Notas sobre os autismos

Nem sempre o termo “autista” ou “autismo” esteve relacionado ao campo das patologias, e, além do mais, sua história está repleta de misturas e confusões com as psicoses e a esquizofrenia.

Ao que tudo indica, Eugen Bleuler utilizou o termo, em 1911, no escrito intitulado "Dementia Praecox ou o grupo das esquizofrenias" com o intuito de descrever sintomas da esquizofrenia.

Na década de 30, Melanie Klein utilizou o termo para se referir a um estágio do desenvolvimento no qual a criança se retiraria do mundo exterior e se concentraria, então, no mundo interior, suas fantasias, seus pensamentos, etapa fundamental para o seu desenvolvimento.

Corrijam-me se eu estiver enganado, mas foi apenas na década de 40 foi atribuída ao autismo existência autônoma no campo das patologias, por meio dos escritos do psiquiatra Leo Kanner. Uma longa polêmica marcou o início dessa relação com as patologias, destacando-se, no interior dessa polêmica, as hipóteses acerca da origem ou da causalidade do autismo (inato, genético, ambiental, cultural, etc.) e dos caminhos clínicos.

Michael Balint, Donald Winnicott e Jean Piaget fizeram contribuições significativas em diálogo com a pediatria e a psicologia. Entre as décadas de 50 e 70, as investigações se dividiram a partir de diferentes ênfases analíticas e experiências clínicas.

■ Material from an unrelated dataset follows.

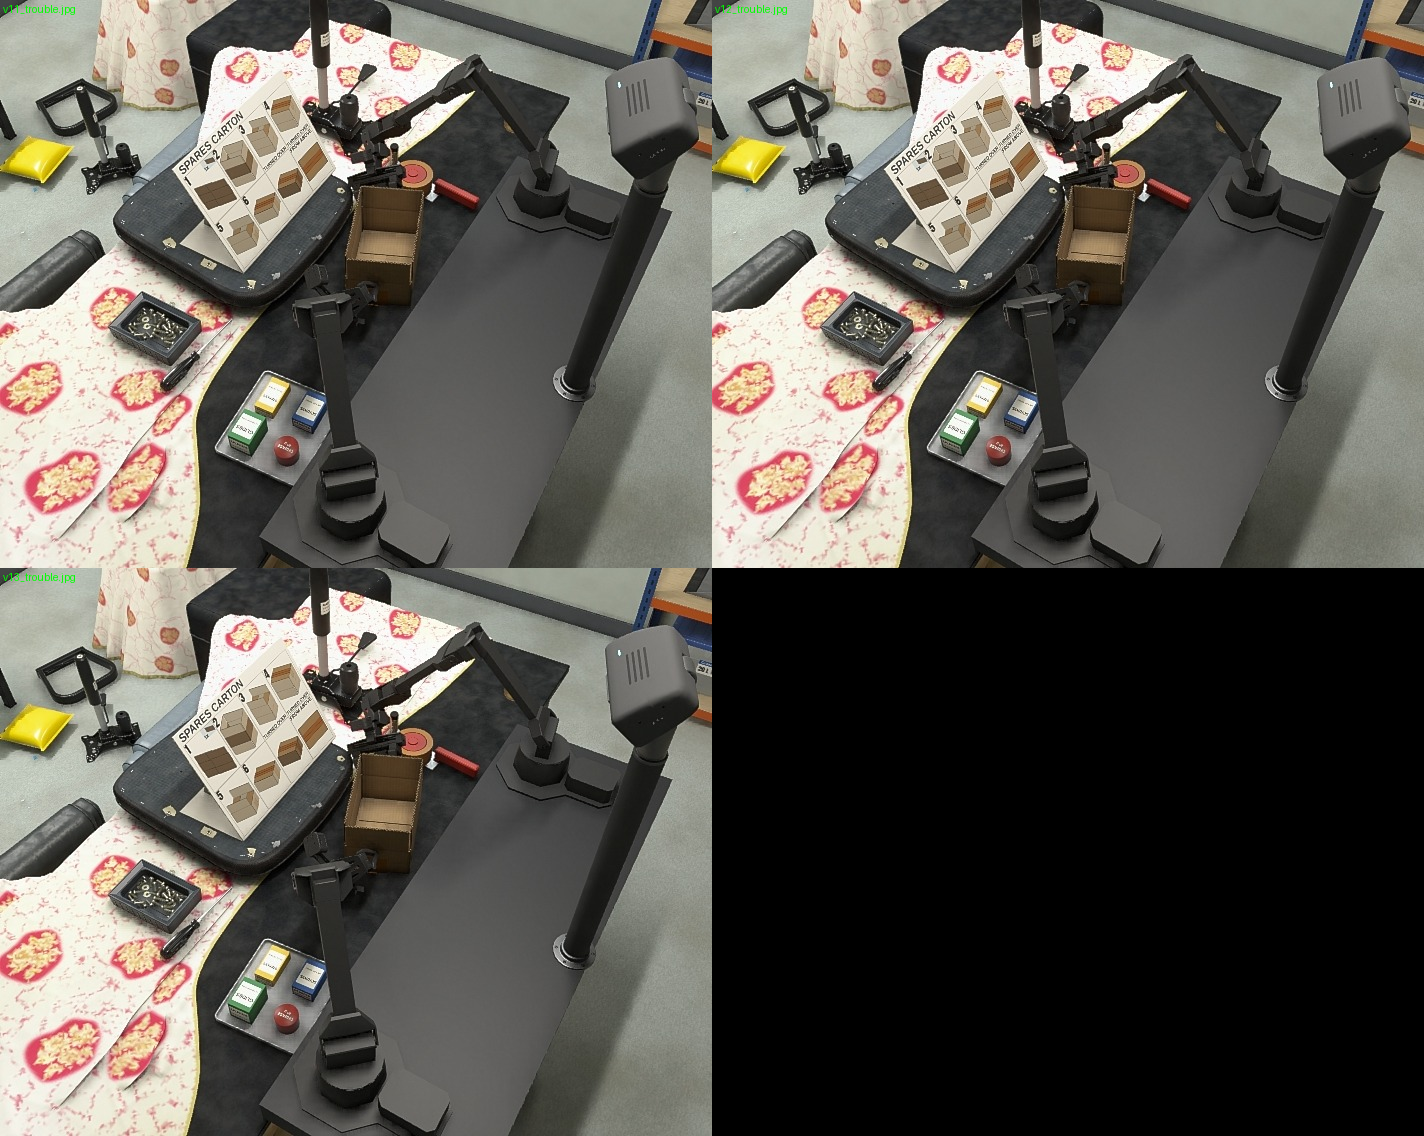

A retomada da centralidade dos estudos de linguagem, então, renovados em diálogo com as recentes invenções dos estudos linguísticos, permitiu o retorno a temas clássicos da psicanálise, a exemplo dos estudos de Sigmund Freud sobre a afasia (1891), os chamados “distúrbios de linguagem” e a ocorrência de lesões orgânicas, ainda distantes das hipóteses linguísticas para as investigações do autismo, porém, com invenções relevantes para hipóteses futuras.

A identificação de estruturas clínicas nos estudos de Jacques Lacan reorganizou uma parte dessas investigações, com desdobramentos muito recentes e relevantes. É possível dizer que as estruturas clínicas (neurose, psicose e perversão) indicam, sobretudo, diferentes modos de subjetivação, da constituição do sujeito na sua relação com a linguagem.

Mais recentemente, em alguns estudos, tais como os de Jean-Claude Maleval, o autismo é repensado na sua singularidade e se chega à formulação de uma outra estrutura clínica, uma quarta estrutura (ou seja, além da neurose, da psicose e da perversão, a do autismo). Essa reorientação é fundamental por várias razões, uma delas é que retira os autismos de uma confusão terminológica muito difundida, presente em manuais pouco polifônicos.  Diante dessa reorientação - também clínica -, importa, então, a relação autística do sujeito com a linguagem, os caminhos singulares de sua subjetivação.

Assim, os autismos são reposicionados na experiência investigativa se comparada a situação atual àquela inicial, quando estiveram enquadrados na sintomatologia esquizo ou na linha única da métrica dos estágios.

Aos analistas e às analistas, vale dizer que esta não é/não será uma discussão somente terminológica. A discussão impacta, por assim dizer, a sua própria análise e/ou supervisão, abrindo perguntas sobre seu funcionamento autístico com a linguagem, os mundos autísticos que habitaram ou habitarão criativamente porque as estruturas clínicas tem a ver com modos mais ou menos dinâmicos do sujeito se relacionar com a linguagem e a crônica da vida cotidiana.